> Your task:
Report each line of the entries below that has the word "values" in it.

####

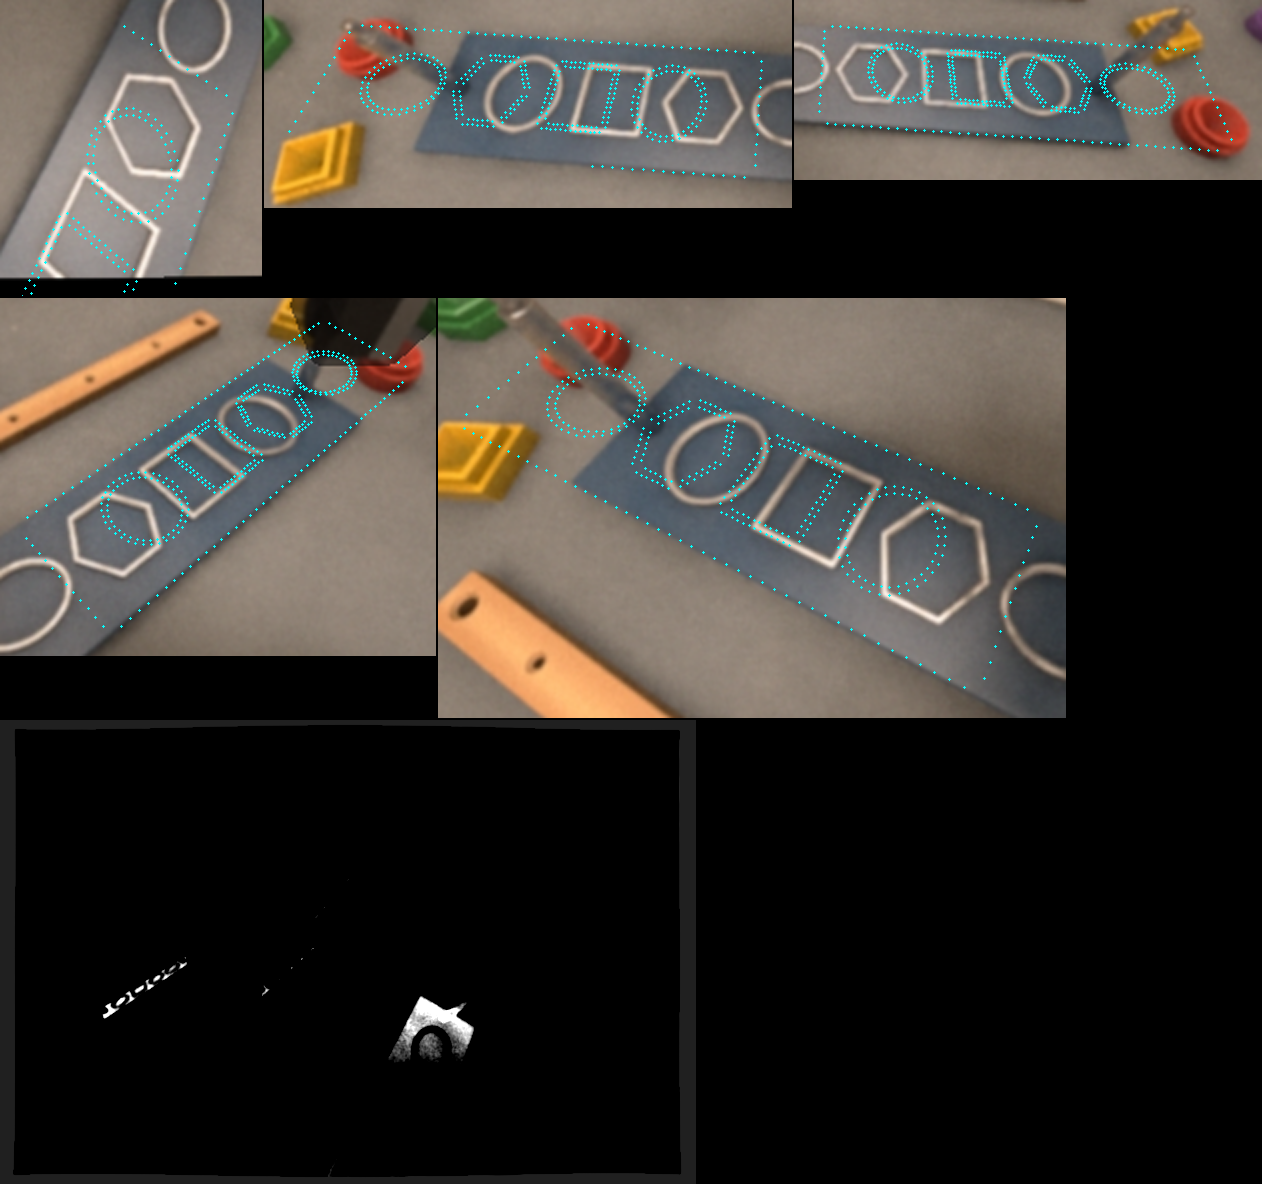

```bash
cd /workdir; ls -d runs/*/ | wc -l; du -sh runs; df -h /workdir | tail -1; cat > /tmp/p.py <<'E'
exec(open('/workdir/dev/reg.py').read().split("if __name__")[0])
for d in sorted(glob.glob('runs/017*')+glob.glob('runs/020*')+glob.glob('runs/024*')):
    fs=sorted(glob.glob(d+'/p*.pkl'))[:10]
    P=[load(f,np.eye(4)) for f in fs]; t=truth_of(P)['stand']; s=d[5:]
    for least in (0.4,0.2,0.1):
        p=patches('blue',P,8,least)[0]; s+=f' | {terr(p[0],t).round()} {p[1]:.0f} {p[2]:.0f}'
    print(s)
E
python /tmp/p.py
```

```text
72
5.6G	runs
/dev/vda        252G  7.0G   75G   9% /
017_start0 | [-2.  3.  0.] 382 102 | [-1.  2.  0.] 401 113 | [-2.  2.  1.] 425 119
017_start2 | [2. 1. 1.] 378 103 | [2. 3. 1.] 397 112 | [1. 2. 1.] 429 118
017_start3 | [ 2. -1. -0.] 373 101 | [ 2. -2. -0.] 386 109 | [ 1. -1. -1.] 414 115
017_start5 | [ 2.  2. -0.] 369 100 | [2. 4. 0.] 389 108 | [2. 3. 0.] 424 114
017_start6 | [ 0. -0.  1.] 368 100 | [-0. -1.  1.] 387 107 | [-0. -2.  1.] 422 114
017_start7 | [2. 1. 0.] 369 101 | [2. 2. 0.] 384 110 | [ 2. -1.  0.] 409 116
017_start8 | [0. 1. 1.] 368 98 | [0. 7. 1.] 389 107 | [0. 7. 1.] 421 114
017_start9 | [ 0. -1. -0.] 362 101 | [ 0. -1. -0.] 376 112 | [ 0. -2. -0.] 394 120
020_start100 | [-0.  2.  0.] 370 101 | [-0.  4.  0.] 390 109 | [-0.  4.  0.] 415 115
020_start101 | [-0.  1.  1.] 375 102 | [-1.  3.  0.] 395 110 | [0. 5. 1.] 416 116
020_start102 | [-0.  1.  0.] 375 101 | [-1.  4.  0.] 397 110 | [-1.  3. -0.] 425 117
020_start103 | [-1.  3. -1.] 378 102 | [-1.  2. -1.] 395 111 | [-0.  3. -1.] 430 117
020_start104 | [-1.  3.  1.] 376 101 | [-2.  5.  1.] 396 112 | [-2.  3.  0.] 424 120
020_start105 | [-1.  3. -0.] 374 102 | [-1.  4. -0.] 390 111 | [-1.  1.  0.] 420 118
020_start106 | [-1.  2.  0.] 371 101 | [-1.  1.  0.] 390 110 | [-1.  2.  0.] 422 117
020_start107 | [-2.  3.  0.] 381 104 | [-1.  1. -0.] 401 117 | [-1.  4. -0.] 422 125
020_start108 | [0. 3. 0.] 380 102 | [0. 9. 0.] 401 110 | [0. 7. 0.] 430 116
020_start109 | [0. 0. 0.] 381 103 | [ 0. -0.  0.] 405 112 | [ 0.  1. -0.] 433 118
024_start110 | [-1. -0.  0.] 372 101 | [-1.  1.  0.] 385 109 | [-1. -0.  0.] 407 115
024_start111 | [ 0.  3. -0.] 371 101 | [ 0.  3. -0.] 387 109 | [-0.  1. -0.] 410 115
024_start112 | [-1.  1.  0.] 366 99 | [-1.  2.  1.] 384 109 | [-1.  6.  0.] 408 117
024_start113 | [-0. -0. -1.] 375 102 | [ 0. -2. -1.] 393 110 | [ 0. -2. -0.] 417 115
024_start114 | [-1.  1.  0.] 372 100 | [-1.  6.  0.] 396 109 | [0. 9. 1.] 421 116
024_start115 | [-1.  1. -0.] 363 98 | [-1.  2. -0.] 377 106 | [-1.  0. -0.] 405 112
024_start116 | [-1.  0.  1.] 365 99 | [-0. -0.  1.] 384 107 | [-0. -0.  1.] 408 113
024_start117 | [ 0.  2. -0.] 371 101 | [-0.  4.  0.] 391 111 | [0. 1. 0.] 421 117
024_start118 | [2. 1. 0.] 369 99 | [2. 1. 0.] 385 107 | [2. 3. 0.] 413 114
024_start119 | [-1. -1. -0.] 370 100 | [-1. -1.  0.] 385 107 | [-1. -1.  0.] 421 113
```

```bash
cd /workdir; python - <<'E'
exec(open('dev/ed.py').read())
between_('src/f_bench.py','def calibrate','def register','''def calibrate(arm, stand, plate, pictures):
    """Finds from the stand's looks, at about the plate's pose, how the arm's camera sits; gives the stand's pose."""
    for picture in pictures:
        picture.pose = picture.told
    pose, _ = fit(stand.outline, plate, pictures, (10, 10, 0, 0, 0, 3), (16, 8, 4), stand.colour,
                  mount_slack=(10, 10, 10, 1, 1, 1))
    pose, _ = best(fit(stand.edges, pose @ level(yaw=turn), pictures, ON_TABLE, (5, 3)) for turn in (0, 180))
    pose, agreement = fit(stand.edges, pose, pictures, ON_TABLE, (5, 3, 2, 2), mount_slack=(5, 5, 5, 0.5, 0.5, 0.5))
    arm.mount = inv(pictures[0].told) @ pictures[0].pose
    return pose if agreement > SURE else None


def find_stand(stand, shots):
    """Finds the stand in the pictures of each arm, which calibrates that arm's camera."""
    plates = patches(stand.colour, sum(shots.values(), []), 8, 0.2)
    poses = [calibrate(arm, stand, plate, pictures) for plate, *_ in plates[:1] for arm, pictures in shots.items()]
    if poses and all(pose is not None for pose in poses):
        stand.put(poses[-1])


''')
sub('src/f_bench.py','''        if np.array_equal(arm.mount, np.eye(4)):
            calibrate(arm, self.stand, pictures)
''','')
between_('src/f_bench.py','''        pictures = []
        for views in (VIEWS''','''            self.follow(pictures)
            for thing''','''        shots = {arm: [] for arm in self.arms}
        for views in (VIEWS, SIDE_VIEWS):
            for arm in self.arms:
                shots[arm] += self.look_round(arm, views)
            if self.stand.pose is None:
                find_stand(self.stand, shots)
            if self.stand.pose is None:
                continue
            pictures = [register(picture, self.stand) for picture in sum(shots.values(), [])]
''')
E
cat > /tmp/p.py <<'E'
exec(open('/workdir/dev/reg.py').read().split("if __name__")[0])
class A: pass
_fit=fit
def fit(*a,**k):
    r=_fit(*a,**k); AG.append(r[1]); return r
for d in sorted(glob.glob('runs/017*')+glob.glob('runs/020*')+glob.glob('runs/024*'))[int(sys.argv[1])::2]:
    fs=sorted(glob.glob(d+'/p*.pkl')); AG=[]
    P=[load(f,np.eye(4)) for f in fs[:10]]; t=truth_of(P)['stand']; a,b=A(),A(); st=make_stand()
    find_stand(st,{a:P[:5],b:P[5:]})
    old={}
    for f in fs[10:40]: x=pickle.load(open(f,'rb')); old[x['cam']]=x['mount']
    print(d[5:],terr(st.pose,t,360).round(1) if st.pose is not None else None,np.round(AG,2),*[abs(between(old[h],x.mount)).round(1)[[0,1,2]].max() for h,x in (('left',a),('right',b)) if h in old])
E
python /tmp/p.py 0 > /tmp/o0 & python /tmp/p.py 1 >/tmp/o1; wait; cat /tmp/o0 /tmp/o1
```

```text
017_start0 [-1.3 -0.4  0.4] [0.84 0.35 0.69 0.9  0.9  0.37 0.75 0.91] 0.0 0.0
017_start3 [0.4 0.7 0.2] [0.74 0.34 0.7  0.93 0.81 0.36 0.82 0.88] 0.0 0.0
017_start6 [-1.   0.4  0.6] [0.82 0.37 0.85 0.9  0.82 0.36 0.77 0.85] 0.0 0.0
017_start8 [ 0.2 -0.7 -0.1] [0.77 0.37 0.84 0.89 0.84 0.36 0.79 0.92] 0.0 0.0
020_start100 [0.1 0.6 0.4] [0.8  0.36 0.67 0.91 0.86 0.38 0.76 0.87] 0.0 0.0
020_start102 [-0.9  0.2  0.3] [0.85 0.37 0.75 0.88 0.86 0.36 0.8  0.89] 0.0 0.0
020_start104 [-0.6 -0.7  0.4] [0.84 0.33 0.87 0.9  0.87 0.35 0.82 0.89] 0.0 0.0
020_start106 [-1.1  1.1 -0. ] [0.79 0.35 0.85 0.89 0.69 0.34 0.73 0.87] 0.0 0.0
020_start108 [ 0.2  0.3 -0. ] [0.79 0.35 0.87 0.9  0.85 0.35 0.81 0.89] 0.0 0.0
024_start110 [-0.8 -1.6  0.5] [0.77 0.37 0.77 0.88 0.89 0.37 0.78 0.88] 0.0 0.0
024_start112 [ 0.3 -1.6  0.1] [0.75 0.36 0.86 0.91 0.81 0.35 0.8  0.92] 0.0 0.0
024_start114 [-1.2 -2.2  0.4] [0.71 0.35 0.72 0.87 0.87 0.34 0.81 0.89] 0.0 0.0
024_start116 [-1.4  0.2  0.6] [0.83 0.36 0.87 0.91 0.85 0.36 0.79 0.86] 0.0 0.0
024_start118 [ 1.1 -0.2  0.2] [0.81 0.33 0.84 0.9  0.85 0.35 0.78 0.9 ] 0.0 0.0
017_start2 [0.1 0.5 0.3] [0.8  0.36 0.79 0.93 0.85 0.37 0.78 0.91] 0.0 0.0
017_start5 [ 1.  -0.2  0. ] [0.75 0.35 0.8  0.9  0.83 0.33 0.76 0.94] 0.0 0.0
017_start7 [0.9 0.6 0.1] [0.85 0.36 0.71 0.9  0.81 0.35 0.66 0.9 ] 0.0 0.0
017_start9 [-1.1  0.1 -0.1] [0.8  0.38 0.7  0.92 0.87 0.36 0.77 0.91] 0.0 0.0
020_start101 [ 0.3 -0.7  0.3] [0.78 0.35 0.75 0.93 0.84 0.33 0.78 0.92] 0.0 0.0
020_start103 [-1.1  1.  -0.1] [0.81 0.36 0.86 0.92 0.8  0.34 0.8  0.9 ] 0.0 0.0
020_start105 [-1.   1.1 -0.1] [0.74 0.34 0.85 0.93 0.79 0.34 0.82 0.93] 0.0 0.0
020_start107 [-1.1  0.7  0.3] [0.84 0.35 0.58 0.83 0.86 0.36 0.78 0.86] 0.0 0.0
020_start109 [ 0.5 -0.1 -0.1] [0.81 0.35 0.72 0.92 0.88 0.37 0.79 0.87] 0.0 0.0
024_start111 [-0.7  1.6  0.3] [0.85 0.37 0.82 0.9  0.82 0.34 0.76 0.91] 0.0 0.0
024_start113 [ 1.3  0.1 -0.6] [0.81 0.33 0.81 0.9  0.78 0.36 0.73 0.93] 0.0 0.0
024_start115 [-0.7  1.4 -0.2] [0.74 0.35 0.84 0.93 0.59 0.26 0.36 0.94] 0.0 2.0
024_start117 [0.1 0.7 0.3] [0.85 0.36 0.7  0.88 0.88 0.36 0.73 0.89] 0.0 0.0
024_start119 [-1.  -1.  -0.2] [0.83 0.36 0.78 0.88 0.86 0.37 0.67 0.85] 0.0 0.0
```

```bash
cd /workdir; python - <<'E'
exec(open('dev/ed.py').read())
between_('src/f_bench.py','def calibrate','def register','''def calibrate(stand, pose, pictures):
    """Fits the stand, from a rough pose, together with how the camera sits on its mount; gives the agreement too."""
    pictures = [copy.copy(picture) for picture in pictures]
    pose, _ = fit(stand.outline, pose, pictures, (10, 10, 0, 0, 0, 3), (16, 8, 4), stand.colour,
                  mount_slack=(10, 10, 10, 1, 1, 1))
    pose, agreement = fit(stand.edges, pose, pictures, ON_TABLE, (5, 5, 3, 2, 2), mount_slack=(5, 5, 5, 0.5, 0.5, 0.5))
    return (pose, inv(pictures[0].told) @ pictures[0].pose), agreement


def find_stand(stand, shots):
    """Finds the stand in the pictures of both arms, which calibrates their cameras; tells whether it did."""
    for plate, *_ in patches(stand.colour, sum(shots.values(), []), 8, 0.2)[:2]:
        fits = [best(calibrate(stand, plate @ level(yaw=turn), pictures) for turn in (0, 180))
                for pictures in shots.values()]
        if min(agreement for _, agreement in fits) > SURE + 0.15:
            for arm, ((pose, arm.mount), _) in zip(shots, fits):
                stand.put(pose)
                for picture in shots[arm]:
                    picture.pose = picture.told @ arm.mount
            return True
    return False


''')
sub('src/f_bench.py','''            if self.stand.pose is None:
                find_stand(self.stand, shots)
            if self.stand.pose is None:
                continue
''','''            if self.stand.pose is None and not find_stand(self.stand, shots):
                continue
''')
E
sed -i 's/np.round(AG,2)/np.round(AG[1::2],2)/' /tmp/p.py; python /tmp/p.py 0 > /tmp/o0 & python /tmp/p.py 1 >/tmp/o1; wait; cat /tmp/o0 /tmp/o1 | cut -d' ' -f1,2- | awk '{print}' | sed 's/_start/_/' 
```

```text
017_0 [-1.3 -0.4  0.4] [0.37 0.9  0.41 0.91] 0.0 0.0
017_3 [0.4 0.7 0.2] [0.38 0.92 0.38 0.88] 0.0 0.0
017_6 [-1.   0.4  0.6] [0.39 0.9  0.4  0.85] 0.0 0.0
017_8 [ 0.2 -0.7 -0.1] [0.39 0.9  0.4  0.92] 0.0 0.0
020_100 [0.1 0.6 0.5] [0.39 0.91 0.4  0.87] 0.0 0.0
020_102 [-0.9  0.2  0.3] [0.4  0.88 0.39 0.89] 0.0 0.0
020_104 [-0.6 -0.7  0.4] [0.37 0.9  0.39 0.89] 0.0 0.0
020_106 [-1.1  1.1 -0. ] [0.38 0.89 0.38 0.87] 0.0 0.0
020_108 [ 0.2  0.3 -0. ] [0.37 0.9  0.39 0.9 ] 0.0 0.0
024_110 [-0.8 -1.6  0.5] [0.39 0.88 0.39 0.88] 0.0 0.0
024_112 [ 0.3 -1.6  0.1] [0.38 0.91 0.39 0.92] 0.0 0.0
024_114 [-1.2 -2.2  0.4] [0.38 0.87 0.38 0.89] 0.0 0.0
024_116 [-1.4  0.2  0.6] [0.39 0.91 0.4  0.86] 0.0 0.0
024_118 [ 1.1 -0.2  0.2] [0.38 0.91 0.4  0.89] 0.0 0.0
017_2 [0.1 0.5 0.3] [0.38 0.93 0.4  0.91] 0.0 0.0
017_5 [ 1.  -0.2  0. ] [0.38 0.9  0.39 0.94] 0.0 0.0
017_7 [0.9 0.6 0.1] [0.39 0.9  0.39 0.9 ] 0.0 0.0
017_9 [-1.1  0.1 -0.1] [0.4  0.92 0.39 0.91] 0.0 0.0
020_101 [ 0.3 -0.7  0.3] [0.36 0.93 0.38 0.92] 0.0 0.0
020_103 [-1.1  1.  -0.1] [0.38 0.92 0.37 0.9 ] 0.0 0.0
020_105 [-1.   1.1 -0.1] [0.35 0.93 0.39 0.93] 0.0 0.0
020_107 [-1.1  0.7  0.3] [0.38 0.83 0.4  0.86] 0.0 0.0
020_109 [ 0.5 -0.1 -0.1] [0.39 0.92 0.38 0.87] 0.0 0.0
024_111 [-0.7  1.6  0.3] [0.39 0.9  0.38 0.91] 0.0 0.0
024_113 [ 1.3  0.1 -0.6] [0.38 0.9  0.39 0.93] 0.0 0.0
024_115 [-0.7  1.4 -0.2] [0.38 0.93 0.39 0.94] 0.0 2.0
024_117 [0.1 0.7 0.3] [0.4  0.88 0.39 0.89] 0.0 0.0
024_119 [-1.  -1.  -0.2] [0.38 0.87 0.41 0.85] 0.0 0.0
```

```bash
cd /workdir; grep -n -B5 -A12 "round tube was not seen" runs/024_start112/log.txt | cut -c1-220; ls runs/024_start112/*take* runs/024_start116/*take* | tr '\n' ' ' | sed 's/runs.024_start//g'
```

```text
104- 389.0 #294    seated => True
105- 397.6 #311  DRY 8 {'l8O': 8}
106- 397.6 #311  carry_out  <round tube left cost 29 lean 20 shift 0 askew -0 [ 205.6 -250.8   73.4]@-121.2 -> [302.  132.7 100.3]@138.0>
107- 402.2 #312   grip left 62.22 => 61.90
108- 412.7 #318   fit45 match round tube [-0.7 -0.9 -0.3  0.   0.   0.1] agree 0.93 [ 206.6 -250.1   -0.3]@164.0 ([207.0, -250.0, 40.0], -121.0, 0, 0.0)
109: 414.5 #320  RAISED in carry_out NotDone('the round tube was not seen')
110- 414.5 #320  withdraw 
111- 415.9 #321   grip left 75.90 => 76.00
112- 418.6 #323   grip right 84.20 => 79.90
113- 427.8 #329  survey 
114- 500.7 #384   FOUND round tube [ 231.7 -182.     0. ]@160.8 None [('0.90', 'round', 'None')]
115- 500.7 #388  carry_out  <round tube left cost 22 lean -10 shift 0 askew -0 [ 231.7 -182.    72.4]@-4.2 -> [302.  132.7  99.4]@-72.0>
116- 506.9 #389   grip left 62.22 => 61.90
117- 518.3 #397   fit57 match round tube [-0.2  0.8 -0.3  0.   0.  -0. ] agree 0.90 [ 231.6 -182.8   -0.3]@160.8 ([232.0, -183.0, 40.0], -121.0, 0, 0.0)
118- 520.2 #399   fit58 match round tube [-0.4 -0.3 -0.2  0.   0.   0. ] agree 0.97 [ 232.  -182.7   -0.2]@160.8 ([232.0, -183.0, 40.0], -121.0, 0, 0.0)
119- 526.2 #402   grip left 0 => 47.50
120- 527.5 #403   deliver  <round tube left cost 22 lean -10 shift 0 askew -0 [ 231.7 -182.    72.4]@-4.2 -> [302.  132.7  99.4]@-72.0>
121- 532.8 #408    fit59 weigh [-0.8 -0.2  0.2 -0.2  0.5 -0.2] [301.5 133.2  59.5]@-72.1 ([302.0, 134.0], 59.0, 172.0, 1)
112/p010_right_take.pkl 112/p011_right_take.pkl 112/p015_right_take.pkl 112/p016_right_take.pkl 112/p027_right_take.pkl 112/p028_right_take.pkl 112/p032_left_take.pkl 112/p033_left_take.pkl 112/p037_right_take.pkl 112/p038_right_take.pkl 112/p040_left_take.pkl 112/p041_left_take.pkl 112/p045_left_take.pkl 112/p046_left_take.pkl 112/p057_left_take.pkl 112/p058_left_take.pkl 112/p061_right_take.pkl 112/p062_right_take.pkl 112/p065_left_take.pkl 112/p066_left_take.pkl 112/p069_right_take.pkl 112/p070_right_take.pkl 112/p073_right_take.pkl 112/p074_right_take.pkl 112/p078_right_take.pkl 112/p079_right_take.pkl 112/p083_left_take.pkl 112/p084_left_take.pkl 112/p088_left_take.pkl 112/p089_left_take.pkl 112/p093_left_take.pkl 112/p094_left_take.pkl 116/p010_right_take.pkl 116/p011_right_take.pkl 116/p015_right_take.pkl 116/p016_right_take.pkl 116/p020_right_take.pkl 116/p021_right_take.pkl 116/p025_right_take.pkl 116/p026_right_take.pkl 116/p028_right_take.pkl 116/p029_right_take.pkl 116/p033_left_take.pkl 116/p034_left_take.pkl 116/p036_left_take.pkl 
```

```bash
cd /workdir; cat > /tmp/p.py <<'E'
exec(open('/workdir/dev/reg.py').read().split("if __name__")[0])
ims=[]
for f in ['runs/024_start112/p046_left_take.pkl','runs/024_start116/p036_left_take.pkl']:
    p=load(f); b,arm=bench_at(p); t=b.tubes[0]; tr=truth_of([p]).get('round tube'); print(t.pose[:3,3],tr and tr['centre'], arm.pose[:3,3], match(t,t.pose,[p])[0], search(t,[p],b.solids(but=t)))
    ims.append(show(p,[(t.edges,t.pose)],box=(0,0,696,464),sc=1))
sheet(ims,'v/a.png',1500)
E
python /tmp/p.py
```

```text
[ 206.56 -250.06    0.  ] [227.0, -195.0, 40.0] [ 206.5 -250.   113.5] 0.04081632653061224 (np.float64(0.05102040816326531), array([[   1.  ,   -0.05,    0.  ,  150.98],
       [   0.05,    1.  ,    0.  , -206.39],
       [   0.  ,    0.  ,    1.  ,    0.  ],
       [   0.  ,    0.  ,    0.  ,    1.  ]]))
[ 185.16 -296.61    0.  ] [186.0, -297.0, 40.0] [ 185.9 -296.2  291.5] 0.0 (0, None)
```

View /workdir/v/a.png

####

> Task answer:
    plates = patches(stand.colour, sum(shots.values(), []), 8, 0.2)
            pictures = [register(picture, self.stand) for picture in sum(shots.values(), [])]
    for plate, *_ in patches(stand.colour, sum(shots.values(), []), 8, 0.2)[:2]:
                for pictures in shots.values()]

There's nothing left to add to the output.